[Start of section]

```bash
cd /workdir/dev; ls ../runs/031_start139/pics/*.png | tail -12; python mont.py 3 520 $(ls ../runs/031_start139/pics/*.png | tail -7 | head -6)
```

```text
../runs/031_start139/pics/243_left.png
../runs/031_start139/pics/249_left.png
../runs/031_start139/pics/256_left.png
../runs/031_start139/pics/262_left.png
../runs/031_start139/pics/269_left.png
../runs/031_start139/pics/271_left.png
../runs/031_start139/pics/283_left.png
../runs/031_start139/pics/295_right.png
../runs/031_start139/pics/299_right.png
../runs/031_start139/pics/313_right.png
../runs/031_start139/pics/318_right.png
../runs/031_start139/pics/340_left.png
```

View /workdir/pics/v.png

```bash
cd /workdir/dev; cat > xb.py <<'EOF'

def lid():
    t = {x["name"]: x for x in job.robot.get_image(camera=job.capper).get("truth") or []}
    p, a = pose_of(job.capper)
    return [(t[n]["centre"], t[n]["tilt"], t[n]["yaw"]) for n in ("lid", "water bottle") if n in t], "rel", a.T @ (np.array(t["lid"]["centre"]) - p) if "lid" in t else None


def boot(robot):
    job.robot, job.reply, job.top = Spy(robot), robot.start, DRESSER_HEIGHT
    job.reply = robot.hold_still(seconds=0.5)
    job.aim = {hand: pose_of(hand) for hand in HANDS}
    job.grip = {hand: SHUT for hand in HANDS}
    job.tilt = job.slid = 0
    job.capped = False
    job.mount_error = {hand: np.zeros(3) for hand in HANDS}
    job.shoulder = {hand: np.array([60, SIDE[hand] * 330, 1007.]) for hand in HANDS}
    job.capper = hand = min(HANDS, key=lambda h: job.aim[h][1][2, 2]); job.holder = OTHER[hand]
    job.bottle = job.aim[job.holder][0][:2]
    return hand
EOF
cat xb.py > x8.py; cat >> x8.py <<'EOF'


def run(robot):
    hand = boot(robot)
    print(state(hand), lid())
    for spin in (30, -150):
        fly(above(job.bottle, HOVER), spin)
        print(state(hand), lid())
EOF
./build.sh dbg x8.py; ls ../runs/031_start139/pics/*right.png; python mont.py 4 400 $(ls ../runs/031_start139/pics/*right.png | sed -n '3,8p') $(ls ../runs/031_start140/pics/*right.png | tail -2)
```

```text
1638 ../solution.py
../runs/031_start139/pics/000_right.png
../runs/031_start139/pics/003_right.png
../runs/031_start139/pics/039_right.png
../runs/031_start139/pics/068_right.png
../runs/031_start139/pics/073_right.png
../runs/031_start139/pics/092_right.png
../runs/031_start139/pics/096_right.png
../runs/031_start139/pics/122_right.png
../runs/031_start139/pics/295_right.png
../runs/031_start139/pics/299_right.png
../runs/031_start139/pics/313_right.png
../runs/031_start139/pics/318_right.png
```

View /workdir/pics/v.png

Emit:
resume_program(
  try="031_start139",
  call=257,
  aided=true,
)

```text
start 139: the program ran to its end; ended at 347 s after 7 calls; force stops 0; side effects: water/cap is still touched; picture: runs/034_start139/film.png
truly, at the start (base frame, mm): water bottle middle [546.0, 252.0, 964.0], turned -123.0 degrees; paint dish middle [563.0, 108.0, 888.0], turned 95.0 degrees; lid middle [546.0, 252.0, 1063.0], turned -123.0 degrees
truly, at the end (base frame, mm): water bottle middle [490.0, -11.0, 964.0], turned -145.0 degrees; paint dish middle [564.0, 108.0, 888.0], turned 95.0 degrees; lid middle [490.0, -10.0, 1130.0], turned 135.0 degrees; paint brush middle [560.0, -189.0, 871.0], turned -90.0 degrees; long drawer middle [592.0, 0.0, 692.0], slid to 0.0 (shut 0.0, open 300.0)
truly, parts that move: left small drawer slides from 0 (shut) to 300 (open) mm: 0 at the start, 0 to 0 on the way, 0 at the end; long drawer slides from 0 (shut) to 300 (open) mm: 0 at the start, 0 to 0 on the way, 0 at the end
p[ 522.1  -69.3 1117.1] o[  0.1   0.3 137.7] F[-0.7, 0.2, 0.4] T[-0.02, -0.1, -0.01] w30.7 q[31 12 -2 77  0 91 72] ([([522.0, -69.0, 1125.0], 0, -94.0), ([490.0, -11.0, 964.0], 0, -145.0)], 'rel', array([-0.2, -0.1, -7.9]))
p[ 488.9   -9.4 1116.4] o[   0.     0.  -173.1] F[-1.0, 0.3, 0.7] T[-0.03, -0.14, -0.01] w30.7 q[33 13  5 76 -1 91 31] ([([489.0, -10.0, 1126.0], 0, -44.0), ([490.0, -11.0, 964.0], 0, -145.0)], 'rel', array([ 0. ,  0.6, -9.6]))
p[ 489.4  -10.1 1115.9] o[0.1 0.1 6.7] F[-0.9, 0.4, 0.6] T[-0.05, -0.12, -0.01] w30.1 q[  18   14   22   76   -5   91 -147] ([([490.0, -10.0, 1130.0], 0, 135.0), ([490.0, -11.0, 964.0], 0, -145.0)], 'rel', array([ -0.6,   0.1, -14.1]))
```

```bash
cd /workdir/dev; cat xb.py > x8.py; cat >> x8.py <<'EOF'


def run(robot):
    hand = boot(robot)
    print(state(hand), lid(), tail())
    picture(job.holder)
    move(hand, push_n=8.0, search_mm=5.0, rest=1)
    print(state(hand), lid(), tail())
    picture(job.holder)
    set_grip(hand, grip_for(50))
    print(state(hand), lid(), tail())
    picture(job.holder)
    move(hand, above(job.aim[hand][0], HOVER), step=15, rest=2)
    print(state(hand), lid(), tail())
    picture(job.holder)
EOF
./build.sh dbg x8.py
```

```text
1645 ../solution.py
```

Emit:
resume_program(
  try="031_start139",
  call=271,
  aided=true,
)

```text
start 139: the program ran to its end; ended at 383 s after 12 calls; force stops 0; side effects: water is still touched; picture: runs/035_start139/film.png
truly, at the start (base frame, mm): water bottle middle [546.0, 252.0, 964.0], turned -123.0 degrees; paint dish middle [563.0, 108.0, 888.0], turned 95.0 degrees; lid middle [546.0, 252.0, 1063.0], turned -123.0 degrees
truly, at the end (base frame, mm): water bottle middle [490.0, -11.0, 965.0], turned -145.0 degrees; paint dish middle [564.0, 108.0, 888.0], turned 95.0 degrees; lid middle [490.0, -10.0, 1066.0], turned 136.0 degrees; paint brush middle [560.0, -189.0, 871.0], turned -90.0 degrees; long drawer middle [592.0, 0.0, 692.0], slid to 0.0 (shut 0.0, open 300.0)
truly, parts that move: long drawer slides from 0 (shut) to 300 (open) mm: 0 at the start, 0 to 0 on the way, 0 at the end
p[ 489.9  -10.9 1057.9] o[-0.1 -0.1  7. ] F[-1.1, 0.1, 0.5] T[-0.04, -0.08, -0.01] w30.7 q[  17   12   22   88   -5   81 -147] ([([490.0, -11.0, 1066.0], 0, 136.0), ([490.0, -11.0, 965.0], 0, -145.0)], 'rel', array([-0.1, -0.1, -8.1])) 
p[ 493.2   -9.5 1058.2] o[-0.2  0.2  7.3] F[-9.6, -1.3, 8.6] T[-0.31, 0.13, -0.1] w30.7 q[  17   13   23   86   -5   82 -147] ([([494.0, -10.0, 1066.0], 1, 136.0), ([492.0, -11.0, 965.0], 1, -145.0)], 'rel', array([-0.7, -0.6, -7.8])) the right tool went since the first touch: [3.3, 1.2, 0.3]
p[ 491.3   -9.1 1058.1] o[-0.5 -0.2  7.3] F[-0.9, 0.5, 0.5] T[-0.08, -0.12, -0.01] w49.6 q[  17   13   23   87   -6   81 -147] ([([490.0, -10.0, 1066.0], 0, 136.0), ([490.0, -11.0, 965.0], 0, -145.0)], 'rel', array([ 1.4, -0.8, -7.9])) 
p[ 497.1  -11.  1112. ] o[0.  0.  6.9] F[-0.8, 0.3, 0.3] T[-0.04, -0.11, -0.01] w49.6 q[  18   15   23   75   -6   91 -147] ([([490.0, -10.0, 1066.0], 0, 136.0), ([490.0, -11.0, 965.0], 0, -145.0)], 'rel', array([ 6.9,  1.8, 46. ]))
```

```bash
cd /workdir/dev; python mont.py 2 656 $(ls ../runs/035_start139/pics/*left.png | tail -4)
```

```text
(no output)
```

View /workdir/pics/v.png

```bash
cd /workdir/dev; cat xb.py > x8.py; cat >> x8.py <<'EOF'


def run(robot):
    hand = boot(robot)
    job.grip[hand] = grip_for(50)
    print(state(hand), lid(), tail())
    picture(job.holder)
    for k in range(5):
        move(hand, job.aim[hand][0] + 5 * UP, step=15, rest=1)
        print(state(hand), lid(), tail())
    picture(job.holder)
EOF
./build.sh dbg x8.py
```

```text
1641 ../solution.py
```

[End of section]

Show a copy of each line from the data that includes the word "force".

start 139: the program ran to its end; ended at 347 s after 7 calls; force stops 0; side effects: water/cap is still touched; picture: runs/034_start139/film.png
start 139: the program ran to its end; ended at 383 s after 12 calls; force stops 0; side effects: water is still touched; picture: runs/035_start139/film.png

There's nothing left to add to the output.